The intent of the OAC is to bring an awareness of Michigan Department of Natural Resources (DNR) and the state’s vast recreational offerings to a demographic far removed from wilderness. Its exhibits cover fishing, hunting and trapping, to boating, camping and so much more. Situated on Detroit’s East Riverfront, the OAC educates visitors on Michigan’s eco-system and state parks, as well as on energy conservation and animal habitats. It brings a full-service DNR office to the banks of the Detroit River, allowing anglers to pick up a fishing license and walk directly across the street to enjoy their sport. It provides connectivity between the Dequindre Cut bikeway, Milliken State Park and the Detroit Riverwalk. And it’s helping toward the revitalization of the state’s international riverfront.
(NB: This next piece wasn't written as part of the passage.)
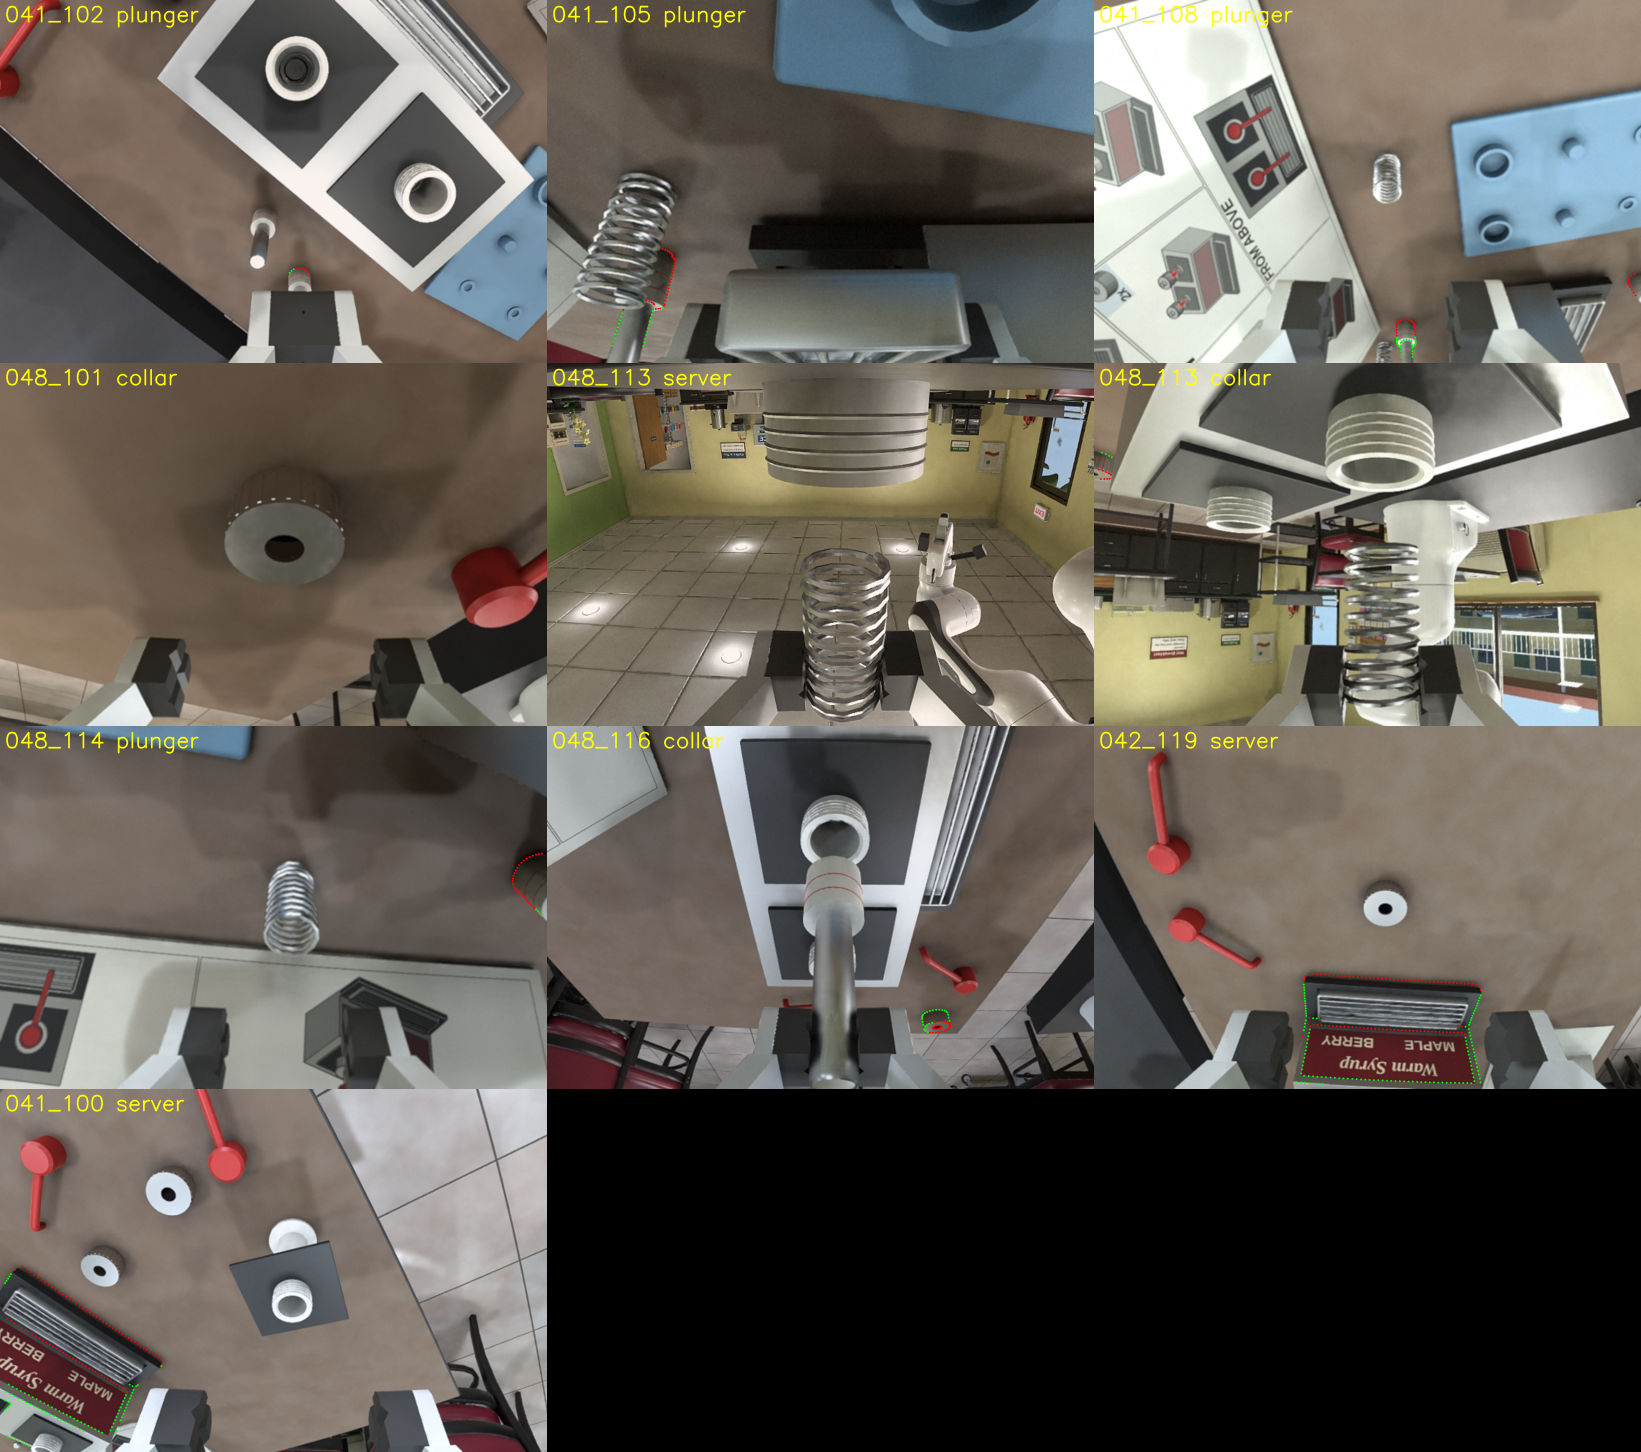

The 120-year-old Globe Building had been shuttered for more than two decades before the Michigan DNR, Roxbury Group and Walbridge determined it could one day house the new OAC. Considering its designation on the National Register of Historic places, and because the Globe is one of the earliest examples of steel-frame construction, the project team opted to save a large portion of the building and its beams, columns and unique Wellman-style trusses as a tribute to early architectural innovation.
The Globe’s three-brick-wide, skin proved to be a challenging yet fascinating component of the redevelopment. Rehab called for the demolition of the building’s brick skin along Atwater Street while leaving two of the building’s other walls – and all supporting steel – intact. Determining what was salvageable was the first step in addressing both the safety concern and understanding what was needed to save the building’s historic steel frame and existing walls.
The perception of an intact steel frame might evoke a strong, unwavering structure. Without three layers of brick support, however, the Globe’s historic steel columns swayed like spaghetti noodles – sometimes moving a foot in each direction – as its original brick skin started to come down. The planned heavy-machine knockdown of the 30-foot Atwater Street wall quickly turned into hand demolition, with bricks being individually plucked from the top down by construction crew. In the end, 40 percent of the structure had to come down to safely rehab the Globe Building. But more than 40,000 bricks were saved and reused in the building’s rehab, due in part to their careful hand removal.
Walbridge wrapped up rehabilitation construction in spring 2014.